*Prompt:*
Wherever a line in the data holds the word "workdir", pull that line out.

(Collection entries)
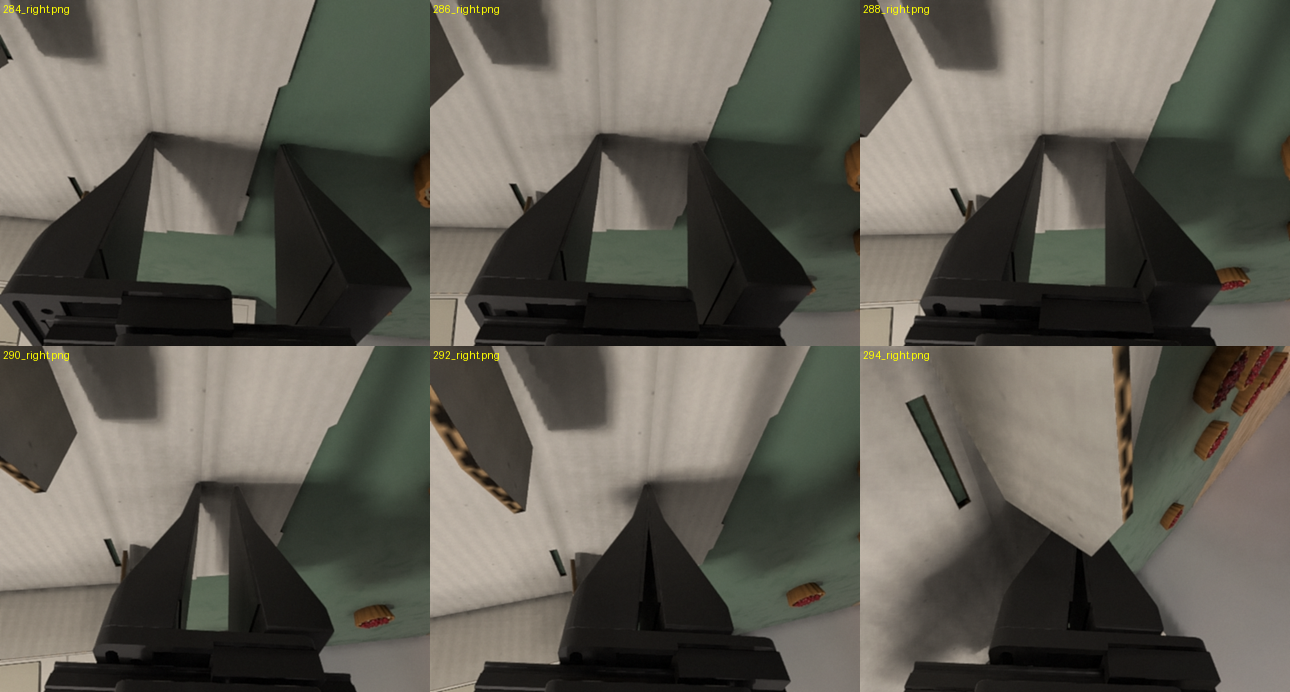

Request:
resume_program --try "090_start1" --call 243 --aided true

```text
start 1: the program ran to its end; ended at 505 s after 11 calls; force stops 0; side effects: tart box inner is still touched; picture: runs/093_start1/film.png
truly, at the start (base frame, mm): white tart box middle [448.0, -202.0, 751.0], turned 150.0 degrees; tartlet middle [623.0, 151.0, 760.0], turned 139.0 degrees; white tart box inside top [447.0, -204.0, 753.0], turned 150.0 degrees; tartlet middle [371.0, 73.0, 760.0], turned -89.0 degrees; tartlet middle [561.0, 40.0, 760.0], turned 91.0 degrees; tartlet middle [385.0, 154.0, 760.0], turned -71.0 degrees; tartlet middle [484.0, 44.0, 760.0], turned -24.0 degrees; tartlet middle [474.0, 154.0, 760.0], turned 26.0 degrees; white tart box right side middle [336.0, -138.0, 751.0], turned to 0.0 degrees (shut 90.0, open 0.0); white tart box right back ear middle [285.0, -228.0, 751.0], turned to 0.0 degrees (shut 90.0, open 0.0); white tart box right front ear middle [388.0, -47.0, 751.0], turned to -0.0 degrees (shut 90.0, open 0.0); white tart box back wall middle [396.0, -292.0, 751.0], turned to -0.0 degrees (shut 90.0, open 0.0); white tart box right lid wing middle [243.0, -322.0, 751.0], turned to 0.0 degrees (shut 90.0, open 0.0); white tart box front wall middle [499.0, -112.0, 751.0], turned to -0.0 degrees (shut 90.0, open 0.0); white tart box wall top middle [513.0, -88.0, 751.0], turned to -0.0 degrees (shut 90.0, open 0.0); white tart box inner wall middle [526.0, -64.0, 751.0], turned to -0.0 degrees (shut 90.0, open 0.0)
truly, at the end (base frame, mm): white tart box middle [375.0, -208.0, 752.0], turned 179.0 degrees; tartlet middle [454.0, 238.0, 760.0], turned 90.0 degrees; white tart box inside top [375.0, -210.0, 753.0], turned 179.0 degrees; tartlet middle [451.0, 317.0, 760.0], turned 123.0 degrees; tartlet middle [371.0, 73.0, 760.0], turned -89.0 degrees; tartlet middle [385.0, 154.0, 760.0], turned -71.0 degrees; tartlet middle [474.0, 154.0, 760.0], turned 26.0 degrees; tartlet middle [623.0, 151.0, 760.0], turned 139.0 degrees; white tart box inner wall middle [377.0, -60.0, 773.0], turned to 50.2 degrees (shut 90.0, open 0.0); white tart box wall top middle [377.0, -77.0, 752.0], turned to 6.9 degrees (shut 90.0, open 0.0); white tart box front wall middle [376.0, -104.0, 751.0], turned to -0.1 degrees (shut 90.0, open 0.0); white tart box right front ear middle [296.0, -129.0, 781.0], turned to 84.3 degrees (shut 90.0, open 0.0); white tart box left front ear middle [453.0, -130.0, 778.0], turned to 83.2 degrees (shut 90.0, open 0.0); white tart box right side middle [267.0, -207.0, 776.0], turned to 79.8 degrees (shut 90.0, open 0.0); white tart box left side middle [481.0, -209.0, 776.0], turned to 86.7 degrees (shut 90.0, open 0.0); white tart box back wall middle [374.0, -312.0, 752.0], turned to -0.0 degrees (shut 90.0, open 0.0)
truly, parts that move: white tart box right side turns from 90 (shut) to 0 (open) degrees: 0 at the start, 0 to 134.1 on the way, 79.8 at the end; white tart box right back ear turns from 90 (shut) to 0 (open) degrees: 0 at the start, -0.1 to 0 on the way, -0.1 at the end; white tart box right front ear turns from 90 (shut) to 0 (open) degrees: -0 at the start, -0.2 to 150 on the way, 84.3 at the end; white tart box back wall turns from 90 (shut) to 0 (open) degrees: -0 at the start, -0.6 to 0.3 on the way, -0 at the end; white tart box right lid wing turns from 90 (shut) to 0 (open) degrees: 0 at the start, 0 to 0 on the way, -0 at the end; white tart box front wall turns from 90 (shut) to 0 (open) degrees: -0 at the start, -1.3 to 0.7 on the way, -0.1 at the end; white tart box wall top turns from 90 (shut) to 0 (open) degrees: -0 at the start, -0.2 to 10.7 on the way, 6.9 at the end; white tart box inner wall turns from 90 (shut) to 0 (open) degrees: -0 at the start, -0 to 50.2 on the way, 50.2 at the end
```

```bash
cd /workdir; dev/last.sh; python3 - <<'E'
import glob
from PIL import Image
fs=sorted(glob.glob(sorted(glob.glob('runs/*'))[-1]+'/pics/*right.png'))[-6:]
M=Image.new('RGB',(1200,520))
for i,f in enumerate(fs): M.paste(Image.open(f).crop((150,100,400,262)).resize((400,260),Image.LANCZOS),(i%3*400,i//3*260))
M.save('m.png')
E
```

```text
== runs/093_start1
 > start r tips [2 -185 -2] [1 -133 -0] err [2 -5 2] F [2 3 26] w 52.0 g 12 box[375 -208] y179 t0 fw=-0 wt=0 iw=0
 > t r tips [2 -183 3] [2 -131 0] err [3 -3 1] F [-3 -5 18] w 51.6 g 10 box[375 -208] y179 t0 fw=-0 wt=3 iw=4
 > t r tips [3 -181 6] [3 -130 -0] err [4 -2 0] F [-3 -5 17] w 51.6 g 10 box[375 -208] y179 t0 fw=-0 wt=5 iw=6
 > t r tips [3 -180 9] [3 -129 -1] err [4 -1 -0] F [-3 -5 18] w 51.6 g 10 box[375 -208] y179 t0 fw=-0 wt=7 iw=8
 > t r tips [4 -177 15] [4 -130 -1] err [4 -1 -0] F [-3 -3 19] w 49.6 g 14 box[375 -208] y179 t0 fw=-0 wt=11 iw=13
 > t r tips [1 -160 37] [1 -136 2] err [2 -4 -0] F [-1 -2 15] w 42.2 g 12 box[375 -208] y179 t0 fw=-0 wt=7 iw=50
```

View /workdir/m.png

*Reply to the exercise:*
cd /workdir; dev/last.sh; python3 - <<'E'
View /workdir/m.png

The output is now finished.